I’ll tell you this much when those attributes of your brokenness rare their ugly head, people will be quick to remind you, you are not the brightest crayon in the box. Honestly, we do ourselves a disservice by thinking to be a ride-or-die chick means he’d be willing to do the same for you. Trust me, more people dying of a broken heart than cancer. Believe that!

We reckon sticking it out in impotent relationships, for a sparse moment of happiness, is some key to unlock the Matrix. Sorry to say, sometimes, you are not Neo; and you are not the one.

The Right Shade of Confidence

No one wants to love anyone who does not like themselves. No matter how beautiful your flyer is, if you ain’t gat’ the sauce, chances are no one wants to eat at your table. The thing is, you won’t be everyone’s flavour; somehow, we get stuck on what was. We keep going back, asking why? But how? What didn’t I do? Should I have done more? Almost as if we’re pleading, “Yassss, I beseech you, please mistreat me!” Stop that mess. Just close the door!
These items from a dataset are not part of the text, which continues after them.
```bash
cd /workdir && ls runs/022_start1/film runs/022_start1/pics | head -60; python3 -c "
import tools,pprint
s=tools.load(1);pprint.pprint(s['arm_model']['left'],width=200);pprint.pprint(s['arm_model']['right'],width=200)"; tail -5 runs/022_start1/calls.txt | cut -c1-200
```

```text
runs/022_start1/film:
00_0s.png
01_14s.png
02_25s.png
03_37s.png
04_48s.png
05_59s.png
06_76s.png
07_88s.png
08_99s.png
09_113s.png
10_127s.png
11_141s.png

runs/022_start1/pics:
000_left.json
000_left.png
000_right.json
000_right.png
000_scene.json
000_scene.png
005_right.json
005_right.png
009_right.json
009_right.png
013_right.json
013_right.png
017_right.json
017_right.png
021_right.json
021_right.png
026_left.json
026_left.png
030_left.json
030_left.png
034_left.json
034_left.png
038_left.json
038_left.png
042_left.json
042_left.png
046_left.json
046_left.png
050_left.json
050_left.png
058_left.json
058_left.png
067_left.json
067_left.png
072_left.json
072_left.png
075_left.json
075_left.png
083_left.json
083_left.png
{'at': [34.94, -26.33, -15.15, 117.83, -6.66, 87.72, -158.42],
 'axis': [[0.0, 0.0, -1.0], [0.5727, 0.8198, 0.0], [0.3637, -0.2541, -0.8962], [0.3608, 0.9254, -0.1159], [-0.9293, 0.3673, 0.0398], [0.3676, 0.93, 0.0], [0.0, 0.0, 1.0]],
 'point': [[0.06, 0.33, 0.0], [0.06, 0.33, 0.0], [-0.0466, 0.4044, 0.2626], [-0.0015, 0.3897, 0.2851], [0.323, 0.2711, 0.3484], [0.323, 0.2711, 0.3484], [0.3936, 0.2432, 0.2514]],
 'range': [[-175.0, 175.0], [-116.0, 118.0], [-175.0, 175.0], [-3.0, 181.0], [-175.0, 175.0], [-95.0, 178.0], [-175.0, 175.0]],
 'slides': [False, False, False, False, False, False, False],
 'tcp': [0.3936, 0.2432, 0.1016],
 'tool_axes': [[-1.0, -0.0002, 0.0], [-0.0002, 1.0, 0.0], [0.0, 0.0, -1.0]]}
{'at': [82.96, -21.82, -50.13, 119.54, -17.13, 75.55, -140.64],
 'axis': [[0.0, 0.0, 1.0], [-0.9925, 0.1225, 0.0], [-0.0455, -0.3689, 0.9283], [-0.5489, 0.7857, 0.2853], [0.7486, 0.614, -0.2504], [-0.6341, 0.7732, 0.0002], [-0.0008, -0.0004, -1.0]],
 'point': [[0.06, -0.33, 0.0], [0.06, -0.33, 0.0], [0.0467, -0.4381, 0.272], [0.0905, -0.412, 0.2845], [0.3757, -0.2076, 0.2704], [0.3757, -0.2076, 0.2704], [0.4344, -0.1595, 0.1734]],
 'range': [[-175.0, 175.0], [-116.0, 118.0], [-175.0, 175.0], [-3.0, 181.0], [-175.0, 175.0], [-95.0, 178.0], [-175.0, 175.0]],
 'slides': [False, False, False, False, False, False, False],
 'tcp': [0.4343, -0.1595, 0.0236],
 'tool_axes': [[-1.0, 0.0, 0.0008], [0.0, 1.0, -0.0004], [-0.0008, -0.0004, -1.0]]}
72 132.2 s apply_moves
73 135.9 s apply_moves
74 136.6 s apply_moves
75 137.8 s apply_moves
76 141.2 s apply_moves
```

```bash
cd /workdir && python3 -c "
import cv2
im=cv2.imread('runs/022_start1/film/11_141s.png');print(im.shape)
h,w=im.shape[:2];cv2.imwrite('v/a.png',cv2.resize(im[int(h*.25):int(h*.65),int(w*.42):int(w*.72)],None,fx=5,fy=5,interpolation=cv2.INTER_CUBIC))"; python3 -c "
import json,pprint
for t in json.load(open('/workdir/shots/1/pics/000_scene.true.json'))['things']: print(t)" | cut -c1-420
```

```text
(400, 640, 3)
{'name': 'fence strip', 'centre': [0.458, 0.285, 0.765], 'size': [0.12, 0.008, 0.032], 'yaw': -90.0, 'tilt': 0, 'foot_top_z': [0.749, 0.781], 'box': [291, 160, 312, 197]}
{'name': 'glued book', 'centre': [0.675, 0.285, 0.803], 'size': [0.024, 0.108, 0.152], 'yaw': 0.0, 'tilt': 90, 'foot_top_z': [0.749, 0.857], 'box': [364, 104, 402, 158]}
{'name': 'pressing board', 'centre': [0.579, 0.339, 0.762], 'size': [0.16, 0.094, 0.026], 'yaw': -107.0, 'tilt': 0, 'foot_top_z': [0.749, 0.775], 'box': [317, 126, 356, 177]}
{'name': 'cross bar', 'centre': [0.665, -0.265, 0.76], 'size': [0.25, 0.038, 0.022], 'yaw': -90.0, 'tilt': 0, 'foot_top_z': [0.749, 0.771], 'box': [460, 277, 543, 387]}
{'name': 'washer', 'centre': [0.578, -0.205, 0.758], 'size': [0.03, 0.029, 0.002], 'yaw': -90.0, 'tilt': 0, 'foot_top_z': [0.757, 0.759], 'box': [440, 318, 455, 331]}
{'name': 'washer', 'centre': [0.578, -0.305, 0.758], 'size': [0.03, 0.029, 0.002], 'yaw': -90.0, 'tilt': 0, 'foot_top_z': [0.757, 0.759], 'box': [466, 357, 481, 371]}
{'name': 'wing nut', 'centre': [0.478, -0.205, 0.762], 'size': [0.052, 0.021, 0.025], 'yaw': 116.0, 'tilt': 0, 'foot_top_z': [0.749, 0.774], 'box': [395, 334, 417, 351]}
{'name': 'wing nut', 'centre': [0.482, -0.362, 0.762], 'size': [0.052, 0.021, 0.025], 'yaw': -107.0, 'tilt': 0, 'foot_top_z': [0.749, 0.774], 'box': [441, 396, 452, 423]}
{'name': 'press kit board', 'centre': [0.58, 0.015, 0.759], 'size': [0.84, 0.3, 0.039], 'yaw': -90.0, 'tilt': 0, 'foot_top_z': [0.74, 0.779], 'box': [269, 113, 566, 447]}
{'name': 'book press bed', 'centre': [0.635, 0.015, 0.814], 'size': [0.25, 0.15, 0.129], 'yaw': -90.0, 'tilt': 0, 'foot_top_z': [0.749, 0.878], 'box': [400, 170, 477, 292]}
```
We think that closure means getting the other person’s answers when closure simply means letting go. My dear, learn to be okay without the answer. I assure you, knowing will not ease the pain.

For healing to commence, I had to dig really deep and recall some painful moments. First on the list was me. I’ll tell ya, I made some really dumb moves in life, like to the point of thinking, if dumbness was a person, it had to be me. Truthfully, a lot of it wasn’t always someone else’s fault.

Forgiving yourself is the foundation of the process! In other instances, I was readily willing to make an apology. Still, some again, it took me up to two years just to find the courage to say the words, “I’m sorry, I was wrong. Please forgive me!” Nonetheless, it was the most freeing thing I’ve ever done! Your sickness may not manifest as mine did, but trust me, it’s there, lurking beneath your Ruby Woo lipstick and contoured cheeks that pretend to smile.

Look, when kids are colouring, they don’t gravitate toward the broken crayon. No kid even wants the crayon whose tip is dull and worn down. They want the one that is sharp and can get closest to the line. Trust me, I’ve tested the theory. To a kid, that broken, unsharpened crayon reads ‘unappealing.’ In a Crayola box of 64, there at least 6 shades of green. While someone may want forest green to shade in the trees, they’d opt to use pea-green before picking the ‘useable’ but broken one.

Start by admitting you’re hurt and seek the qualified help you need. And for God’s sake, this does not mean posting your proclamation of moving in silence or taking a break. That’s nobody’s business. Broken can work, but ‘whole’ was always the original plan. (see Gen 1).